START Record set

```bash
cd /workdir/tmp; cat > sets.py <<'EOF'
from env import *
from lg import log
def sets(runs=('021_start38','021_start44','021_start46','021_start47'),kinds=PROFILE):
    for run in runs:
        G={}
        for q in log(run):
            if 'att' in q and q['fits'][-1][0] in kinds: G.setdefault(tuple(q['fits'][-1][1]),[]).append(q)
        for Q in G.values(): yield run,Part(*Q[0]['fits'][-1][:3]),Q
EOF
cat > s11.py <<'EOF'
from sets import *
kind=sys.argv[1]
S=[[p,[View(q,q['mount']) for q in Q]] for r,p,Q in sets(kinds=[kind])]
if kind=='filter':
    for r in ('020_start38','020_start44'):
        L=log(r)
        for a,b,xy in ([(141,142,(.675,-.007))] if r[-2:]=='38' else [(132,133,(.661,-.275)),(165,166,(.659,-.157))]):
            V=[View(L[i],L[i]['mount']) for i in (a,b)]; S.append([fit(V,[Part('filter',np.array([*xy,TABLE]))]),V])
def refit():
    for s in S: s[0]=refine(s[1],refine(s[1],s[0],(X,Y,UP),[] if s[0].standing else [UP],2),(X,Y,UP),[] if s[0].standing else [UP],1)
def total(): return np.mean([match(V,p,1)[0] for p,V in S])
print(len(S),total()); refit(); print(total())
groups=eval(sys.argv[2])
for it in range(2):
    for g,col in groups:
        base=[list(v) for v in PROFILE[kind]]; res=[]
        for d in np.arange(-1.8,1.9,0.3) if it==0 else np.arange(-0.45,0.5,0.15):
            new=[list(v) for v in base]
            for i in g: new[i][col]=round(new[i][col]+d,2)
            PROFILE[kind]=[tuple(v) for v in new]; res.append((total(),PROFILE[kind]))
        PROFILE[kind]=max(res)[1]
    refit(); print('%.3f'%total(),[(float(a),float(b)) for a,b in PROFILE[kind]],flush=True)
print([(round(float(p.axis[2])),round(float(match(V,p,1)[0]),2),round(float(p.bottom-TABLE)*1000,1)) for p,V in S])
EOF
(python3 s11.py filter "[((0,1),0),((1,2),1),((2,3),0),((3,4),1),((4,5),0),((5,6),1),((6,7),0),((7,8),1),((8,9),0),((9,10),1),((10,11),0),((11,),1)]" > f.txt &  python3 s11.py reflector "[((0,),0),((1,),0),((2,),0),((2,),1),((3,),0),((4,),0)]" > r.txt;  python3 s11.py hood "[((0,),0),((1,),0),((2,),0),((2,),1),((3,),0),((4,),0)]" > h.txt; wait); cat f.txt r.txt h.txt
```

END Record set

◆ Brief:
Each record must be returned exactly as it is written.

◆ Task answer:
```bash
cd /workdir/tmp; cat > sets.py <<'EOF'
from env import *
from lg import log
def sets(runs=('021_start38','021_start44','021_start46','021_start47'),kinds=PROFILE):
    for run in runs:
        G={}
        for q in log(run):
            if 'att' in q and q['fits'][-1][0] in kinds: G.setdefault(tuple(q['fits'][-1][1]),[]).append(q)
        for Q in G.values(): yield run,Part(*Q[0]['fits'][-1][:3]),Q
EOF
cat > s11.py <<'EOF'
from sets import *
kind=sys.argv[1]
S=[[p,[View(q,q['mount']) for q in Q]] for r,p,Q in sets(kinds=[kind])]
if kind=='filter':
    for r in ('020_start38','020_start44'):
        L=log(r)
        for a,b,xy in ([(141,142,(.675,-.007))] if r[-2:]=='38' else [(132,133,(.661,-.275)),(165,166,(.659,-.157))]):
            V=[View(L[i],L[i]['mount']) for i in (a,b)]; S.append([fit(V,[Part('filter',np.array([*xy,TABLE]))]),V])
def refit():
    for s in S: s[0]=refine(s[1],refine(s[1],s[0],(X,Y,UP),[] if s[0].standing else [UP],2),(X,Y,UP),[] if s[0].standing else [UP],1)
def total(): return np.mean([match(V,p,1)[0] for p,V in S])
print(len(S),total()); refit(); print(total())
groups=eval(sys.argv[2])
for it in range(2):
    for g,col in groups:
        base=[list(v) for v in PROFILE[kind]]; res=[]
        for d in np.arange(-1.8,1.9,0.3) if it==0 else np.arange(-0.45,0.5,0.15):
            new=[list(v) for v in base]
            for i in g: new[i][col]=round(new[i][col]+d,2)
            PROFILE[kind]=[tuple(v) for v in new]; res.append((total(),PROFILE[kind]))
        PROFILE[kind]=max(res)[1]
    refit(); print('%.3f'%total(),[(float(a),float(b)) for a,b in PROFILE[kind]],flush=True)
print([(round(float(p.axis[2])),round(float(match(V,p,1)[0]),2),round(float(p.bottom-TABLE)*1000,1)) for p,V in S])
EOF
(python3 s11.py filter "[((0,1),0),((1,2),1),((2,3),0),((3,4),1),((4,5),0),((5,6),1),((6,7),0),((7,8),1),((8,9),0),((9,10),1),((10,11),0),((11,),1)]" > f.txt &  python3 s11.py reflector "[((0,),0),((1,),0),((2,),0),((2,),1),((3,),0),((4,),0)]" > r.txt;  python3 s11.py hood "[((0,),0),((1,),0),((2,),0),((2,),1),((3,),0),((4,),0)]" > h.txt; wait); cat f.txt r.txt h.txt
```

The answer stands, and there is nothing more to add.